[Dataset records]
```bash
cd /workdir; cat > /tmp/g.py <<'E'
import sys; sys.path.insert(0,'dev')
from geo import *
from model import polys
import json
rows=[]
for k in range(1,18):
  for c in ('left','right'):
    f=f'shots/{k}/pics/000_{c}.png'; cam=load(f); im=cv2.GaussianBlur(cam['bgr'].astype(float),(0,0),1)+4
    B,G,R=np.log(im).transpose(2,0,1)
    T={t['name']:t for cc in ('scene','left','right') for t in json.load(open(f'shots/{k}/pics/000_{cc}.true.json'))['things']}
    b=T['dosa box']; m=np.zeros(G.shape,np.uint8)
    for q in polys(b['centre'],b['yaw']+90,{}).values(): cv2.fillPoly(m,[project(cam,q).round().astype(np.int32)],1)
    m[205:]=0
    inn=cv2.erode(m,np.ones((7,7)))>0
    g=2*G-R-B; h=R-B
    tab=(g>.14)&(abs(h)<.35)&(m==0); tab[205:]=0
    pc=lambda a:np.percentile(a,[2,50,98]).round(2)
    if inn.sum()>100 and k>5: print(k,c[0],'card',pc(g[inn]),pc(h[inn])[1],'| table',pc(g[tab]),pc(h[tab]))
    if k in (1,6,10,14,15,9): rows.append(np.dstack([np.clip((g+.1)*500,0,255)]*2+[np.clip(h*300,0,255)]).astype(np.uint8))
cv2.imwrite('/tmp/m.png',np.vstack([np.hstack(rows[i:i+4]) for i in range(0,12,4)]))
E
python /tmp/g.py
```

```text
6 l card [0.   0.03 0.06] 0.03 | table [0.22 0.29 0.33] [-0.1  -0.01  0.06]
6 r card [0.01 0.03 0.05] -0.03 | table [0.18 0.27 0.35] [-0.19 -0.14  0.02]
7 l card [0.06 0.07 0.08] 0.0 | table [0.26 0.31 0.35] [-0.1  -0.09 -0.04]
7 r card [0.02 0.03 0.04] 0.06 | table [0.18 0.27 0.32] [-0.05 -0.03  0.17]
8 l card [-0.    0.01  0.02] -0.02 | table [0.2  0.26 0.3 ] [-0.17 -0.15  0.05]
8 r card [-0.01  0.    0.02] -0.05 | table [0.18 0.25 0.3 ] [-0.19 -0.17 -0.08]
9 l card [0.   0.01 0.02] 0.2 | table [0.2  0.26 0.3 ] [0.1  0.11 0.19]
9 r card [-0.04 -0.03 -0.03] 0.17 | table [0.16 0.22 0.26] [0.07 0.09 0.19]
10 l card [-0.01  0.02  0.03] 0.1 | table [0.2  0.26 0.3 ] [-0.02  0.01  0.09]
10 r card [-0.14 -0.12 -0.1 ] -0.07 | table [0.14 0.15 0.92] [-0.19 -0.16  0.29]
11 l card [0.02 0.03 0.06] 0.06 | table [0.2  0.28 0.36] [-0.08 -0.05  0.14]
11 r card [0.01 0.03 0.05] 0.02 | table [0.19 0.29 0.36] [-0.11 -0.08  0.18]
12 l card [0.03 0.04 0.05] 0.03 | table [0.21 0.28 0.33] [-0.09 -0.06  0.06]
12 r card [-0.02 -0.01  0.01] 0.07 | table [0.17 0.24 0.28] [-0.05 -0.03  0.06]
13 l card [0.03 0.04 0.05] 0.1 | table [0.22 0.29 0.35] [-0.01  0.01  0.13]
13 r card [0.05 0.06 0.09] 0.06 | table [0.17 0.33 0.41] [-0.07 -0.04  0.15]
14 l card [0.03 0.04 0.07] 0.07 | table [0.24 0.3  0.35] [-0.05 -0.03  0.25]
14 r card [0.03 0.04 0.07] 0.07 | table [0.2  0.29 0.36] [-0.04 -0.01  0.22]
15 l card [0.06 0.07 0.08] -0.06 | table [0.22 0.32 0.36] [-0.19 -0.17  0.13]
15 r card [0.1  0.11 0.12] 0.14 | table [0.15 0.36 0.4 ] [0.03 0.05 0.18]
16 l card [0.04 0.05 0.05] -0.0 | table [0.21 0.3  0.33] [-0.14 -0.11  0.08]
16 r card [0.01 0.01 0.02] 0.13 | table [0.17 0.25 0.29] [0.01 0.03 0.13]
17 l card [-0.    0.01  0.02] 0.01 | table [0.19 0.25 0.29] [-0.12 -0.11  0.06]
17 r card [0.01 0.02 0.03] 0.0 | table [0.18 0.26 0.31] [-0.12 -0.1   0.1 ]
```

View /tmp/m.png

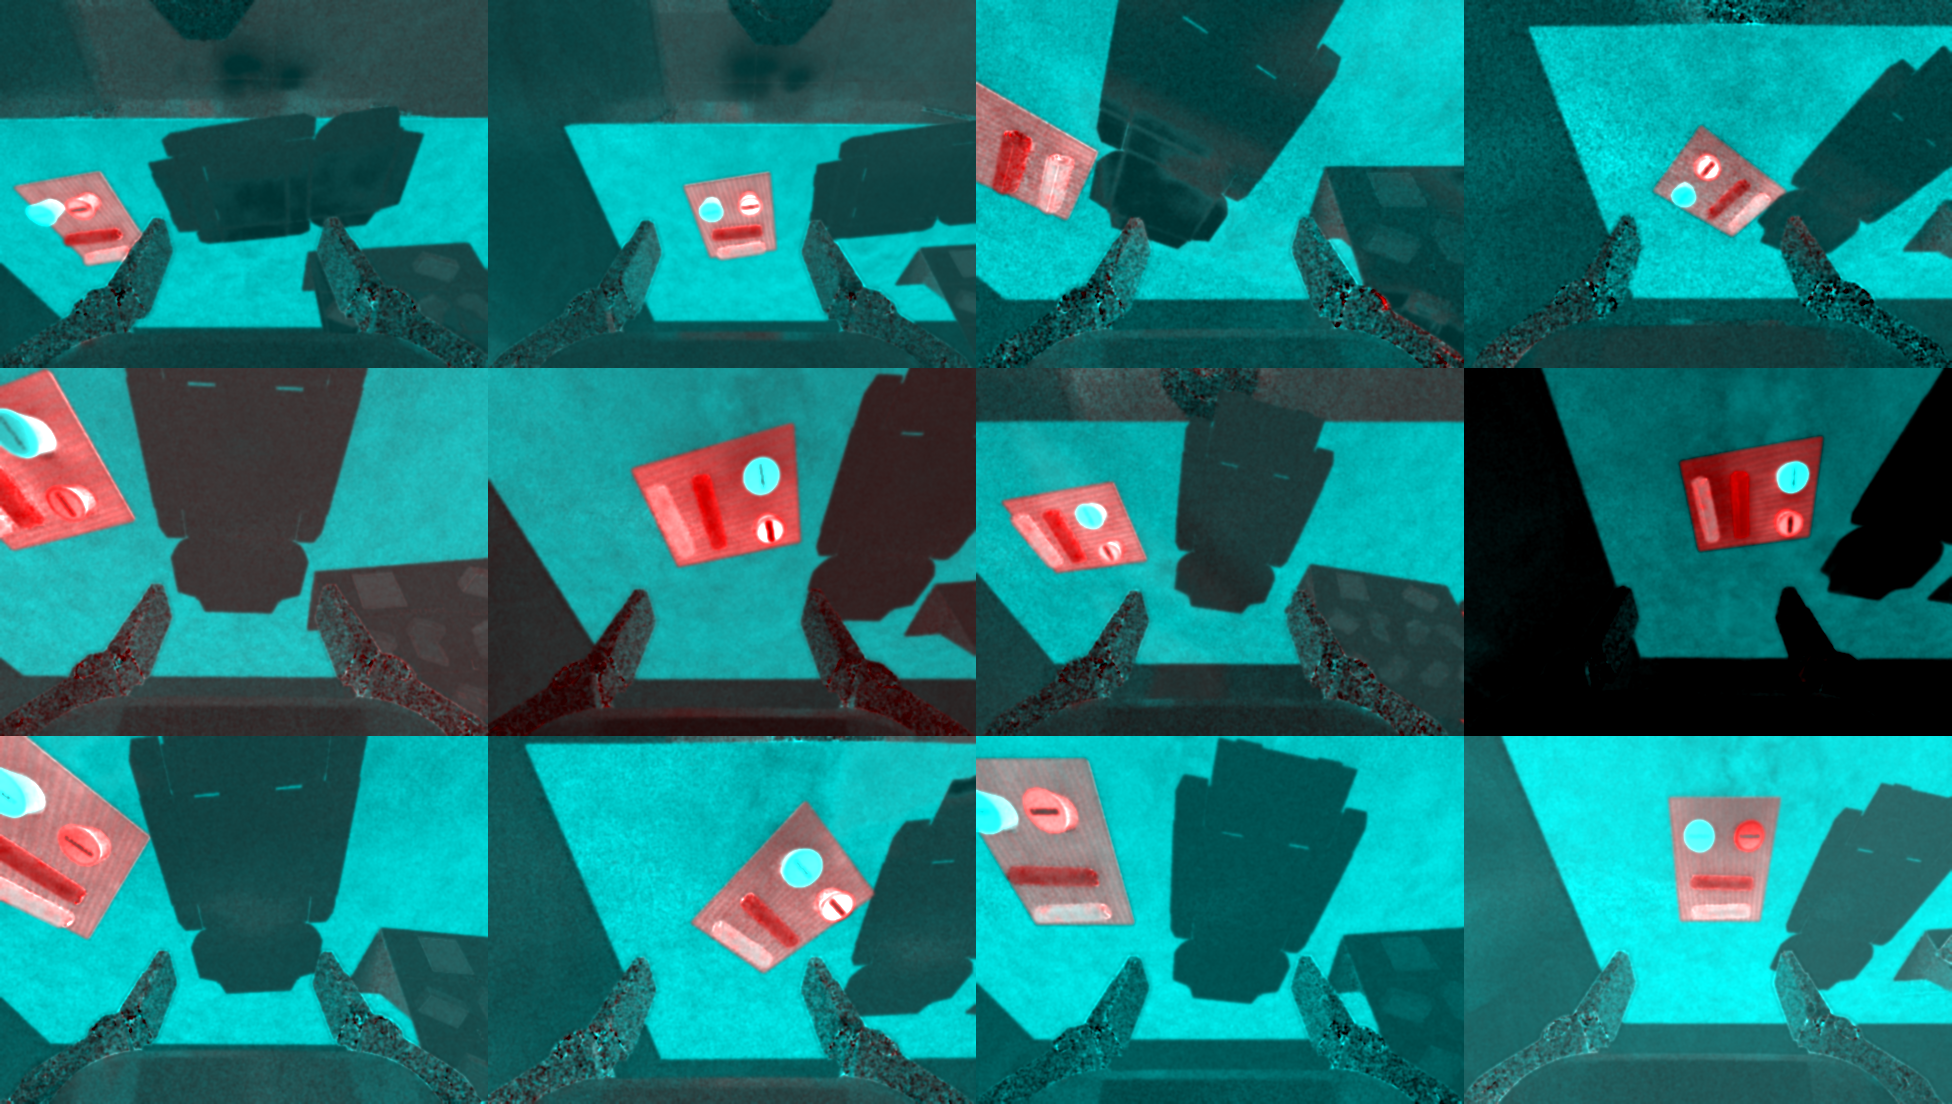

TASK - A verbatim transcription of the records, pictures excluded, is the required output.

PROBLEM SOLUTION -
```bash
cd /workdir; cat > /tmp/g.py <<'E'
import sys; sys.path.insert(0,'dev')
from geo import *
from model import polys
import json
rows=[]
for k in range(1,18):
  for c in ('left','right'):
    f=f'shots/{k}/pics/000_{c}.png'; cam=load(f); im=cv2.GaussianBlur(cam['bgr'].astype(float),(0,0),1)+4
    B,G,R=np.log(im).transpose(2,0,1)
    T={t['name']:t for cc in ('scene','left','right') for t in json.load(open(f'shots/{k}/pics/000_{cc}.true.json'))['things']}
    b=T['dosa box']; m=np.zeros(G.shape,np.uint8)
    for q in polys(b['centre'],b['yaw']+90,{}).values(): cv2.fillPoly(m,[project(cam,q).round().astype(np.int32)],1)
    m[205:]=0
    inn=cv2.erode(m,np.ones((7,7)))>0
    g=2*G-R-B; h=R-B
    tab=(g>.14)&(abs(h)<.35)&(m==0); tab[205:]=0
    pc=lambda a:np.percentile(a,[2,50,98]).round(2)
    if inn.sum()>100 and k>5: print(k,c[0],'card',pc(g[inn]),pc(h[inn])[1],'| table',pc(g[tab]),pc(h[tab]))
    if k in (1,6,10,14,15,9): rows.append(np.dstack([np.clip((g+.1)*500,0,255)]*2+[np.clip(h*300,0,255)]).astype(np.uint8))
cv2.imwrite('/tmp/m.png',np.vstack([np.hstack(rows[i:i+4]) for i in range(0,12,4)]))
E
python /tmp/g.py
```

```text
6 l card [0.   0.03 0.06] 0.03 | table [0.22 0.29 0.33] [-0.1  -0.01  0.06]
6 r card [0.01 0.03 0.05] -0.03 | table [0.18 0.27 0.35] [-0.19 -0.14  0.02]
7 l card [0.06 0.07 0.08] 0.0 | table [0.26 0.31 0.35] [-0.1  -0.09 -0.04]
7 r card [0.02 0.03 0.04] 0.06 | table [0.18 0.27 0.32] [-0.05 -0.03  0.17]
8 l card [-0.    0.01  0.02] -0.02 | table [0.2  0.26 0.3 ] [-0.17 -0.15  0.05]
8 r card [-0.01  0.    0.02] -0.05 | table [0.18 0.25 0.3 ] [-0.19 -0.17 -0.08]
9 l card [0.   0.01 0.02] 0.2 | table [0.2  0.26 0.3 ] [0.1  0.11 0.19]
9 r card [-0.04 -0.03 -0.03] 0.17 | table [0.16 0.22 0.26] [0.07 0.09 0.19]
10 l card [-0.01  0.02  0.03] 0.1 | table [0.2  0.26 0.3 ] [-0.02  0.01  0.09]
10 r card [-0.14 -0.12 -0.1 ] -0.07 | table [0.14 0.15 0.92] [-0.19 -0.16  0.29]
11 l card [0.02 0.03 0.06] 0.06 | table [0.2  0.28 0.36] [-0.08 -0.05  0.14]
11 r card [0.01 0.03 0.05] 0.02 | table [0.19 0.29 0.36] [-0.11 -0.08  0.18]
12 l card [0.03 0.04 0.05] 0.03 | table [0.21 0.28 0.33] [-0.09 -0.06  0.06]
12 r card [-0.02 -0.01  0.01] 0.07 | table [0.17 0.24 0.28] [-0.05 -0.03  0.06]
13 l card [0.03 0.04 0.05] 0.1 | table [0.22 0.29 0.35] [-0.01  0.01  0.13]
13 r card [0.05 0.06 0.09] 0.06 | table [0.17 0.33 0.41] [-0.07 -0.04  0.15]
14 l card [0.03 0.04 0.07] 0.07 | table [0.24 0.3  0.35] [-0.05 -0.03  0.25]
14 r card [0.03 0.04 0.07] 0.07 | table [0.2  0.29 0.36] [-0.04 -0.01  0.22]
15 l card [0.06 0.07 0.08] -0.06 | table [0.22 0.32 0.36] [-0.19 -0.17  0.13]
15 r card [0.1  0.11 0.12] 0.14 | table [0.15 0.36 0.4 ] [0.03 0.05 0.18]
16 l card [0.04 0.05 0.05] -0.0 | table [0.21 0.3  0.33] [-0.14 -0.11  0.08]
16 r card [0.01 0.01 0.02] 0.13 | table [0.17 0.25 0.29] [0.01 0.03 0.13]
17 l card [-0.    0.01  0.02] 0.01 | table [0.19 0.25 0.29] [-0.12 -0.11  0.06]
17 r card [0.01 0.02 0.03] 0.0 | table [0.18 0.26 0.31] [-0.12 -0.1   0.1 ]
```

View /tmp/m.png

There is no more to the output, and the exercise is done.